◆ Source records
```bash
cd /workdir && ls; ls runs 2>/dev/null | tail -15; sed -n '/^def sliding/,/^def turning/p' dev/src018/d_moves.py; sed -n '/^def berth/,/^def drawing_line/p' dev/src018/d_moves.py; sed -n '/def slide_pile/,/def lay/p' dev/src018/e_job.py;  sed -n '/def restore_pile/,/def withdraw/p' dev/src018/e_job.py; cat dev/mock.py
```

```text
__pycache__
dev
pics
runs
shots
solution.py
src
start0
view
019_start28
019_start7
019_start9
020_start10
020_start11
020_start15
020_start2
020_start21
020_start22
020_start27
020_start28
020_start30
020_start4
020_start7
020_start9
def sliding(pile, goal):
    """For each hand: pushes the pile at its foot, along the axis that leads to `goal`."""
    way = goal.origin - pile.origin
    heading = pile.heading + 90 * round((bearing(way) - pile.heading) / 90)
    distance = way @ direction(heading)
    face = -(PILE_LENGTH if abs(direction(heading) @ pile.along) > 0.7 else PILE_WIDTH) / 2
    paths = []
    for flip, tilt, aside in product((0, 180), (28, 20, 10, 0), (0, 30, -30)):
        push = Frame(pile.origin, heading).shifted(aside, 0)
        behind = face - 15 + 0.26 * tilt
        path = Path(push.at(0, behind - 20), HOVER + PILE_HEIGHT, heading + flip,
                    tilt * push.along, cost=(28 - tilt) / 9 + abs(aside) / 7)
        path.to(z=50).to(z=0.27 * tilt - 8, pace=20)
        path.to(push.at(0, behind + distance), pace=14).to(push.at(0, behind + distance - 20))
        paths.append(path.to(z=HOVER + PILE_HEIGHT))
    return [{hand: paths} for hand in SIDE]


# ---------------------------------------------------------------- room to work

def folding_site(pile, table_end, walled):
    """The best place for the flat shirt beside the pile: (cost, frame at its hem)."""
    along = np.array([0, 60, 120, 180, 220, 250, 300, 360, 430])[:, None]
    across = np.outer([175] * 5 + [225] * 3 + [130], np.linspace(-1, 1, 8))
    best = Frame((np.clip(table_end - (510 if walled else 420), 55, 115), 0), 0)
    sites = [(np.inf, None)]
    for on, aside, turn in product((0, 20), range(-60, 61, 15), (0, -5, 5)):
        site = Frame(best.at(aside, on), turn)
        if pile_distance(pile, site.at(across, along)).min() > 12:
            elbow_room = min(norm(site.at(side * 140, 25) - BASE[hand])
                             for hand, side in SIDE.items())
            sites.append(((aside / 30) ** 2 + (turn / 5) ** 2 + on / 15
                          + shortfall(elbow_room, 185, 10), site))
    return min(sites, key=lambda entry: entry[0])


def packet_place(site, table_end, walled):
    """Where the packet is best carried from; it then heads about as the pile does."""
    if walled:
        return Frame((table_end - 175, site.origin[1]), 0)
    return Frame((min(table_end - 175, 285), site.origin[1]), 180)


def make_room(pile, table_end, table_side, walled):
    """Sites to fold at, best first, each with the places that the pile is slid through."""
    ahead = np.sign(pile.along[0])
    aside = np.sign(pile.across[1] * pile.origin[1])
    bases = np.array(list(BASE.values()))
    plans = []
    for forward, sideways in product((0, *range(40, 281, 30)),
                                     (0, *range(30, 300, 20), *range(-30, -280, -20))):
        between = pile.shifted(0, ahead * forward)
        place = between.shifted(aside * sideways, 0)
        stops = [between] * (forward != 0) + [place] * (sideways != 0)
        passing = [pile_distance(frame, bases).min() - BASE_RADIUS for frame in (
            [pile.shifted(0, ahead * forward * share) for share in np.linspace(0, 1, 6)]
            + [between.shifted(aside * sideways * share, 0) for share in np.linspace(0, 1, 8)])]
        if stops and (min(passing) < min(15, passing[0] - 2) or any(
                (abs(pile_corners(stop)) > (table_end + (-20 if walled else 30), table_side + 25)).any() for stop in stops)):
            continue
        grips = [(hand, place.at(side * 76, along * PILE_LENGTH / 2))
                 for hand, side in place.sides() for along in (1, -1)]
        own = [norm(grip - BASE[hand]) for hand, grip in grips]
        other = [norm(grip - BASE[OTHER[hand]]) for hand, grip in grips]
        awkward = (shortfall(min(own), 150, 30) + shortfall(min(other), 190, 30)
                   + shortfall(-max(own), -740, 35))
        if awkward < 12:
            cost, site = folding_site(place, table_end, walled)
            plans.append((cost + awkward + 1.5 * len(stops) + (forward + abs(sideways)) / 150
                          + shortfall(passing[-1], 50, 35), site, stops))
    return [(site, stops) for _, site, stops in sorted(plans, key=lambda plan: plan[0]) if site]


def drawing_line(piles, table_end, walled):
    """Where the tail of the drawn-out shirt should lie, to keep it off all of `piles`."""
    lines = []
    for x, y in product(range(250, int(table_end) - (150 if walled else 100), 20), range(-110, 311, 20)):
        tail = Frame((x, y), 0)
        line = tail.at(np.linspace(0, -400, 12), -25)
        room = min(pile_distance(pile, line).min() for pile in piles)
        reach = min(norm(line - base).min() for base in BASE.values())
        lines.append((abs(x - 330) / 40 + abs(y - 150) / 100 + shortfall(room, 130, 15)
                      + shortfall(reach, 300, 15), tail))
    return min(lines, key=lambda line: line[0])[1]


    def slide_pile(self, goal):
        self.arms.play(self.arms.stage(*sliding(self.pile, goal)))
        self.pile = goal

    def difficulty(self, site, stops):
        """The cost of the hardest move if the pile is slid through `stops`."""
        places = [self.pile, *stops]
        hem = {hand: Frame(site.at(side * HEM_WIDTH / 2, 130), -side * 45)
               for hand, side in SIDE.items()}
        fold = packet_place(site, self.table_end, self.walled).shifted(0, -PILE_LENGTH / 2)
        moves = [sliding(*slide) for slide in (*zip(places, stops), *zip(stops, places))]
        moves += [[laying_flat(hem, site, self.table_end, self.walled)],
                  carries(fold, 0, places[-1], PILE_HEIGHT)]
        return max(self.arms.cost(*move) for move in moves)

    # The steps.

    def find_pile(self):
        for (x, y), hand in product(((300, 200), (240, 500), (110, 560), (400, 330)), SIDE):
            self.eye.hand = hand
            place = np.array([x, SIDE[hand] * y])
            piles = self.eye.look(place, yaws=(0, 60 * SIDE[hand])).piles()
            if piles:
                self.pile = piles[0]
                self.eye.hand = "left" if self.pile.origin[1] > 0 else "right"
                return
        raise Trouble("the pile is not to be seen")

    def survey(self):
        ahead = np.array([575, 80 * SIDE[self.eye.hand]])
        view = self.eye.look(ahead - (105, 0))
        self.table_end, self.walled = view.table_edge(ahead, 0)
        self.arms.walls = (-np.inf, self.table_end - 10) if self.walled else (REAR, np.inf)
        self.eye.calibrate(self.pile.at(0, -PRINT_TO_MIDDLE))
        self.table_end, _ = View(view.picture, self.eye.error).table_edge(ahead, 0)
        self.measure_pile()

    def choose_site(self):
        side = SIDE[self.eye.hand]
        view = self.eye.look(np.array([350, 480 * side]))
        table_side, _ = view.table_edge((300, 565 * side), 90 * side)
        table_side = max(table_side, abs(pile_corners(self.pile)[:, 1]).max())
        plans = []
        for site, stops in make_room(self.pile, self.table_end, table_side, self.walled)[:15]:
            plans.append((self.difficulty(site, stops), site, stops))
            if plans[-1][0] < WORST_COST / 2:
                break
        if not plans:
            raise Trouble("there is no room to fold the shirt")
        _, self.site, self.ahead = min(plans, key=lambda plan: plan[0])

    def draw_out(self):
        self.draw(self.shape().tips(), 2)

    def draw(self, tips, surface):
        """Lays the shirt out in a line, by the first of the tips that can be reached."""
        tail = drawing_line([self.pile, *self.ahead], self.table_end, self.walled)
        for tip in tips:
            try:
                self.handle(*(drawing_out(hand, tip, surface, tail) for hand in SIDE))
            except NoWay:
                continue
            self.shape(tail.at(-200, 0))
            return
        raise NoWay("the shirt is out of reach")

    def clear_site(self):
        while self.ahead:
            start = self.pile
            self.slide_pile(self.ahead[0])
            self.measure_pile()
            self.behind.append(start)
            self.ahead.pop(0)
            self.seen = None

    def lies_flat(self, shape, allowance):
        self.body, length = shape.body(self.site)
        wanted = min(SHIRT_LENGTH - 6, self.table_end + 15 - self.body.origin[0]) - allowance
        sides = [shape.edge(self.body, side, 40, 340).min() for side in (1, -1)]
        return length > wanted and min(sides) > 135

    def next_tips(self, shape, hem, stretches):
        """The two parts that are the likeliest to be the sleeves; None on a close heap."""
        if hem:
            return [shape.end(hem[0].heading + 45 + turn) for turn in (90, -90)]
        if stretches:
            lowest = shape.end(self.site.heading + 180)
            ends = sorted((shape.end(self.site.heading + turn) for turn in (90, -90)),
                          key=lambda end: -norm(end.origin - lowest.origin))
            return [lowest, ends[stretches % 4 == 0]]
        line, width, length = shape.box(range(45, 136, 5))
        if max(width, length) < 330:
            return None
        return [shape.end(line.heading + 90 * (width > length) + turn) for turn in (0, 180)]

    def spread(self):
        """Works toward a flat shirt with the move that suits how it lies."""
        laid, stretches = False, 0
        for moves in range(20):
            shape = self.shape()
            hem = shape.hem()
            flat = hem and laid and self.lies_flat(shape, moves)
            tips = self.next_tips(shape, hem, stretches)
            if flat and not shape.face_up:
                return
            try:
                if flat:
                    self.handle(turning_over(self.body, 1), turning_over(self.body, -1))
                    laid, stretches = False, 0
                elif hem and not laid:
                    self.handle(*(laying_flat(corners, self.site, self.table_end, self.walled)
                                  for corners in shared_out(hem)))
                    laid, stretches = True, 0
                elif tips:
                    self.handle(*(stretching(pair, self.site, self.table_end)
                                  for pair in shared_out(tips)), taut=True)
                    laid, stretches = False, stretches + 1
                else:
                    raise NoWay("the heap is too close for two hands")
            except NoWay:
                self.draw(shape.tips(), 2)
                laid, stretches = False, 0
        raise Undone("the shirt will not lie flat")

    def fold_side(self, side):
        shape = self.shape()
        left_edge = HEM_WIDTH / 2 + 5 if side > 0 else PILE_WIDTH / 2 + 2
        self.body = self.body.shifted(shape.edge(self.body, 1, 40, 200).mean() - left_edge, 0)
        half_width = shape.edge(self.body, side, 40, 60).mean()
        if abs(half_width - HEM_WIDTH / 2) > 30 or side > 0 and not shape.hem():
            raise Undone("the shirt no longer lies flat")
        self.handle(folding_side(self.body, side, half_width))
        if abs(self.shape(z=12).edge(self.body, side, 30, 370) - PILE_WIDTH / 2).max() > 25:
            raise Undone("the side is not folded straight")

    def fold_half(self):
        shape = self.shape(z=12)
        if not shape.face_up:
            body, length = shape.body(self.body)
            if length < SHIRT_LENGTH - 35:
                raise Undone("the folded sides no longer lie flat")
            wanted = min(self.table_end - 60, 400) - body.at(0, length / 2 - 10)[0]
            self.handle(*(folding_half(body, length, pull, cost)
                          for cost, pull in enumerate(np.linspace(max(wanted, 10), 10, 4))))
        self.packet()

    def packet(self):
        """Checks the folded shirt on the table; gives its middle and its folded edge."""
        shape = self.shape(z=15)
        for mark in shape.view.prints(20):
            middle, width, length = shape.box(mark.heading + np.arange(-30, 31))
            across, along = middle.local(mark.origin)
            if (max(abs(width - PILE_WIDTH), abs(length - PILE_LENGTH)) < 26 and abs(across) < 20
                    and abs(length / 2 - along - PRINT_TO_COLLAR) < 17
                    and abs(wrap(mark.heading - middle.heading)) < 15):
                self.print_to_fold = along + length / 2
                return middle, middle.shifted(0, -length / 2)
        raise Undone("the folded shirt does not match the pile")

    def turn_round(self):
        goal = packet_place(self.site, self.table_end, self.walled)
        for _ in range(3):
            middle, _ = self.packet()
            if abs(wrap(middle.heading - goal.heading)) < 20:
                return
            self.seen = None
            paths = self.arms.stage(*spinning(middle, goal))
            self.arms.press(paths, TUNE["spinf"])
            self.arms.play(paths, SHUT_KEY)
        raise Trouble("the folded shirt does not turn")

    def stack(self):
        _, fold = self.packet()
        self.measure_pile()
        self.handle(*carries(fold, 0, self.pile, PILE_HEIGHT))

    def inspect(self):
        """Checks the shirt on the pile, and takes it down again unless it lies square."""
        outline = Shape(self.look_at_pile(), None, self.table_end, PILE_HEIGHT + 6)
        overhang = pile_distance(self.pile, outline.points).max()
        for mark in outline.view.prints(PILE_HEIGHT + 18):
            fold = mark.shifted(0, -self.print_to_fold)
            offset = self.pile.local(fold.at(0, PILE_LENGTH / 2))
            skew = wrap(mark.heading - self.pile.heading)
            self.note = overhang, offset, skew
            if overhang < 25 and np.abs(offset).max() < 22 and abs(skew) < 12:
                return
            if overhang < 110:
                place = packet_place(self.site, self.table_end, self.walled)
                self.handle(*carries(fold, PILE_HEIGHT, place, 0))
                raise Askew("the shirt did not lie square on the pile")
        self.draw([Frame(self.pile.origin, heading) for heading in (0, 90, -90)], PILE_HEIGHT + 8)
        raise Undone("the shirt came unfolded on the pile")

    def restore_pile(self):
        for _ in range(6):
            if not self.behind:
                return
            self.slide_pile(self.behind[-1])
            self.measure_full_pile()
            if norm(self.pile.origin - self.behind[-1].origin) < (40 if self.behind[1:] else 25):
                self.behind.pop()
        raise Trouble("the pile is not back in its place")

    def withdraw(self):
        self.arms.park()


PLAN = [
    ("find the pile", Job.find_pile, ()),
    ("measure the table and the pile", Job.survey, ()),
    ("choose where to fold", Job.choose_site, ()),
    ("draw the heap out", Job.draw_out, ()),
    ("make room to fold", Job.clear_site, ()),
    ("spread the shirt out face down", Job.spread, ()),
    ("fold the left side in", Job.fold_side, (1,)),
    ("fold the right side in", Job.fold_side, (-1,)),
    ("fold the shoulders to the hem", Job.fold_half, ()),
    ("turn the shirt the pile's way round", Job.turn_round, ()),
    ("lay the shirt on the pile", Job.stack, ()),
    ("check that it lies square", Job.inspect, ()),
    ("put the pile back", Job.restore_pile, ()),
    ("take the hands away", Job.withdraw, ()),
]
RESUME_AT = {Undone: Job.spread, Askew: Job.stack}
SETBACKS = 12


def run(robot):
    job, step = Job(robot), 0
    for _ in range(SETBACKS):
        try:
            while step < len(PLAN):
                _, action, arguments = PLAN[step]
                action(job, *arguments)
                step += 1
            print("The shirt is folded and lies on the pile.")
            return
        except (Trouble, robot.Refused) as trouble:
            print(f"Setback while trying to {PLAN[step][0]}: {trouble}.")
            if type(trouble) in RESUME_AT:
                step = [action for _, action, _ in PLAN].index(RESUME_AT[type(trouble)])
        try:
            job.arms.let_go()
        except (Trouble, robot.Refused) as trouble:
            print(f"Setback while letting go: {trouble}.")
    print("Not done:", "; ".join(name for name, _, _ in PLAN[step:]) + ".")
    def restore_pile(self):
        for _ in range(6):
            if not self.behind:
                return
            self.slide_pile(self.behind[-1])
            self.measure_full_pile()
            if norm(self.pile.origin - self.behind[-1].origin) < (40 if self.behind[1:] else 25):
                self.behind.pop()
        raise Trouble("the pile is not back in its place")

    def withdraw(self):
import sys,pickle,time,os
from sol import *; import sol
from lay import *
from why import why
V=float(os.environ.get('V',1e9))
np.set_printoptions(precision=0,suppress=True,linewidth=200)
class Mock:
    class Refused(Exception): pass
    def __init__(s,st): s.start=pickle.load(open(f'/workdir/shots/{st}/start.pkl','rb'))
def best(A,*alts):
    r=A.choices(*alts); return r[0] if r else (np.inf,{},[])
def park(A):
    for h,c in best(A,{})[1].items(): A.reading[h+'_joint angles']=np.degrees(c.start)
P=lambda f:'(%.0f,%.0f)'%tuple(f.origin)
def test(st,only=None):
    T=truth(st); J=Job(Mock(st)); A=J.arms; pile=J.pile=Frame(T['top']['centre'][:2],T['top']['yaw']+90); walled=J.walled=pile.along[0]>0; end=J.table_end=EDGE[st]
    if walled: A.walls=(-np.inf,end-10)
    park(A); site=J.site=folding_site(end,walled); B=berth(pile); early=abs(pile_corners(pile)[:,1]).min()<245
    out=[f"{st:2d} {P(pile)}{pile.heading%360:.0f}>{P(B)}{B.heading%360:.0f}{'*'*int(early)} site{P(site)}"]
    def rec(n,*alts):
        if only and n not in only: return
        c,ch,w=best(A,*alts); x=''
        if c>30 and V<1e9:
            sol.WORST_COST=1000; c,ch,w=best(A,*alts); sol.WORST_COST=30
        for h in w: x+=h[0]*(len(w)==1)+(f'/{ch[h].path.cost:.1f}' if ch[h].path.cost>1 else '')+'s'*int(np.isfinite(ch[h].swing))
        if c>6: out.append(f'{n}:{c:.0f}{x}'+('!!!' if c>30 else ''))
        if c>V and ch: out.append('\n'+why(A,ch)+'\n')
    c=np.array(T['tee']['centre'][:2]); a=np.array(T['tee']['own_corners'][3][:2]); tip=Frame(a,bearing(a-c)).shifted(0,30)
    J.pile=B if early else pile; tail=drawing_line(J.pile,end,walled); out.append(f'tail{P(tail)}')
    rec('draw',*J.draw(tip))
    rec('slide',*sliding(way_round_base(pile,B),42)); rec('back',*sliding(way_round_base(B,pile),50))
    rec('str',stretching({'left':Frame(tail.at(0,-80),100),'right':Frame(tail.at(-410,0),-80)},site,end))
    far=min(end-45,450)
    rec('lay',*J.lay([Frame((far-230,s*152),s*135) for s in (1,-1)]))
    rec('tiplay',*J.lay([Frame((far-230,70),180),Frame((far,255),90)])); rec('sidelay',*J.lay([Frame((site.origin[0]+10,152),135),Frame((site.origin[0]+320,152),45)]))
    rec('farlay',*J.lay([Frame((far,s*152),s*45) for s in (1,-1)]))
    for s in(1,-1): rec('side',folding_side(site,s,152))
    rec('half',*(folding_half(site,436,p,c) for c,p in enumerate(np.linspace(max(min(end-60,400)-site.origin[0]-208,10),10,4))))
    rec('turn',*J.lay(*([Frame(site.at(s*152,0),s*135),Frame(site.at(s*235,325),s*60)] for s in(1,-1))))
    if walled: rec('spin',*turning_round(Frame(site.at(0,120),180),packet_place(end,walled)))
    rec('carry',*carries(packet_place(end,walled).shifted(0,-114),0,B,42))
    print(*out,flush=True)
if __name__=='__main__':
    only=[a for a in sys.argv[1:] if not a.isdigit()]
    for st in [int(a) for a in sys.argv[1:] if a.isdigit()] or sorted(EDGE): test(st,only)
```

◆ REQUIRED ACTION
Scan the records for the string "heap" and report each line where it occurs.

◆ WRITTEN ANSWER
        """The two parts that are the likeliest to be the sleeves; None on a close heap."""
                    raise NoWay("the heap is too close for two hands")
    ("draw the heap out", Job.draw_out, ()),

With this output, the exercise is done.